The source is actually in a Gloucestershire village

The source of the Thames is actually in a group of springs just north of the village of Kemble in Gloucestershire.

There is a stone marking the official sources at Trewsbury Mead. The catch is the spring is mostly dry.

However, the Thames Head group of springs is a few hundred metres away and this is where the water flows from.

Thames Valley is mostly flat

The Thames at Sonning Bridge
The Thames at Sonning Bridge

Obviously, there are few hills scattered around Berkshire, but compared to other areas the Thames Valley is pretty flat.

The chalk hill in Windsor is quite an unusual feature, which is why it was deemed an important defence site before the Normans built a castle there.

A man-made channel has been introduced to stop flooding

The weir at the Jubilee River in Slough
The weir at the Jubilee River in Slough. (Image: Get Reading)

This is at the Jubilee River in Maidenhead. It was built in the early 2000s and splits the river into two streams around Maidenhead to try to reduce the risk of floods.

It reduces this risk to more than 3,200 homes and contains a number of weirs which can be opened and closed to control water flow.

It was part of mainland Europe

The Thames
The Thames

Believe it or not, the Thames was first formed with Britain was still joined to mainland Europe.

It flowed eastwards from the Welsh mountains into the continental river network.

It’s taken 50 million years to shape the Thames as we know it today

The Thames in Maidenhead
The Thames in Maidenhead (Image: BerkshireLive)

It has taken 50 million years of erosion and climate change to shape the Thames into what you see today.

It flows all the way from Gloucestershire to the English Channel.

Nomads were the first settlers in the Thames Valley

The Thames at Beale Park
The Thames at Beale Park

Nomadic family groups, whose beliefs were shaped around their dependence on nature and the changing seasons, were the first to settle in the Thames Valley.

Following that, people began to grow crops and keep domesticated animals and settled into larger groups.

These settled communities were more structured and their beliefs and ceremonies were based more on ancestry and the control of land.

People are buried near the Thames

Cock Marsh in Cookham
Cock Marsh in Cookham (Image: David Hillas)

There are burial mounds and barrows near the Thames which may have had ritual meaning.

These include Cock Marsh at Cookham, which has four circular Bronze Age burial mounds.

You can still spot them if you were to visit.

Fierce battles have been fought beside the river

The Thames at Waterside Park, Reading
The Thames at Waterside Park, Reading

The tranquil, peaceful river you see today hasn’t always been like that.

In fact, in the past it has been the backdrop to some gruesome battles.

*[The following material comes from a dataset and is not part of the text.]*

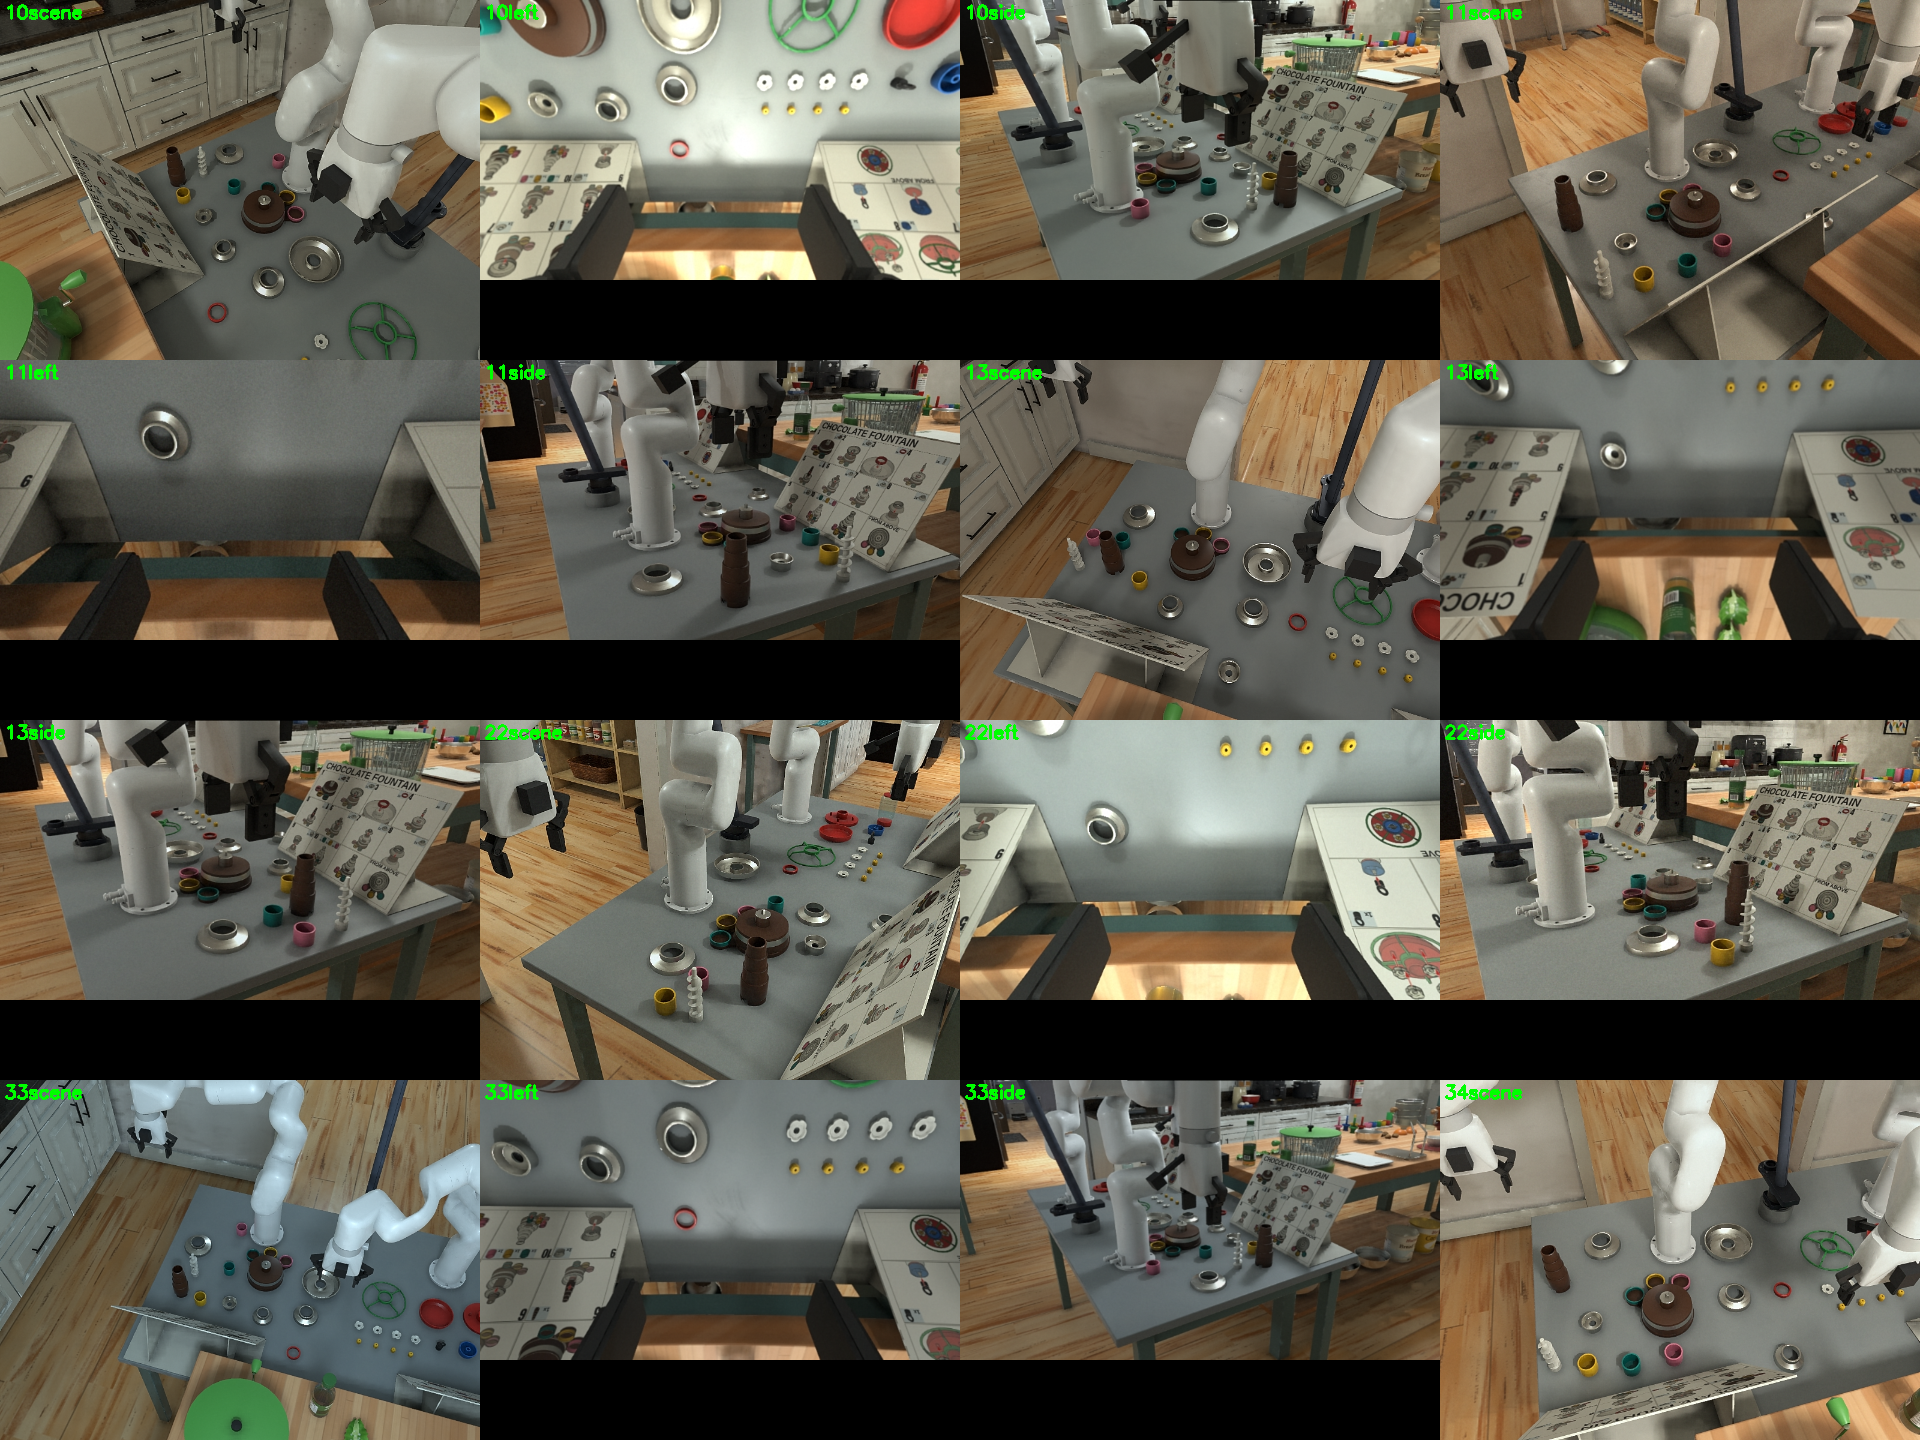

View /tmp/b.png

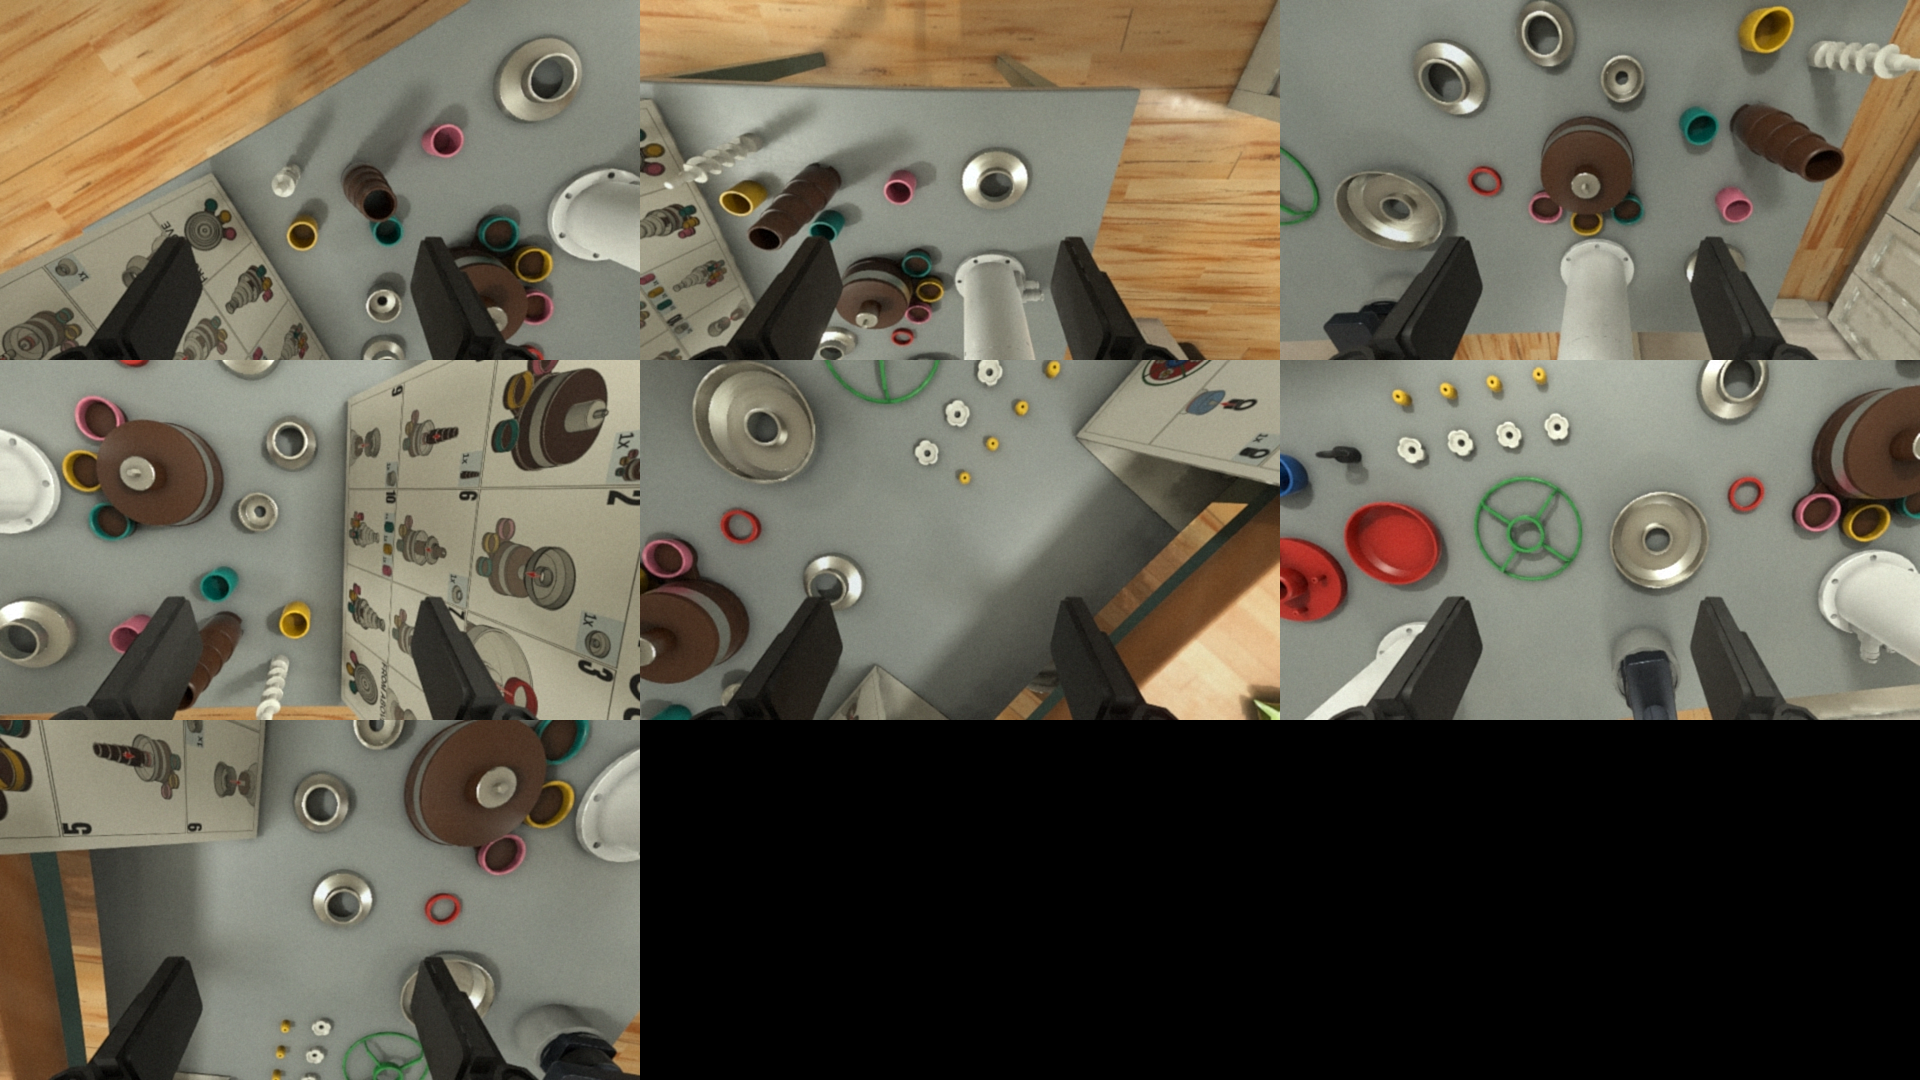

As recently as the Second World War, soldiers patrolled the banks.

It has seen battles including the Siege of Reading, where Caversham Bridge was captured, as well as ferocious tear ups during the Iron Age.

Earth banks were used as part of settlement defences

The Thames at Dorchester
The Thames at Dorchester (Image: Copyright:Steve Daniels)

People living the river would build large earth banks around their land and settlements.

In towns like Abingdon and Dorchester, stretches of river formed part of their defences.

The Thames was a border between two tribes

The Thames at Pangbourne
The Thames at Pangbourne

Coins found north and south of the Thames were made by different tribes — the Catuvellauni and Atrebates. This suggests the Thames was a border between their lands.

Iron Age weapons have been found in the Thames

Iron Age weapons like swords and shields have been found in the Thames, which are often twisted or broken.

They may have been dropped in the water as a sign of peace or to threaten the neighbouring tribe across the river.

A whale swam up it

Rescuers manoeuvre a northern bottle-nosed whale from the Thames in 2006
Rescuers manoeuvre a northern bottle-nosed whale from the Thames in 2006

Not in Berkshire, but in 2006 a northern bottle-nosed whale swam up and got stuck in the Thames in London.

Other sea-bound mammals to take a shine to the river include a beluga and a humpback whale.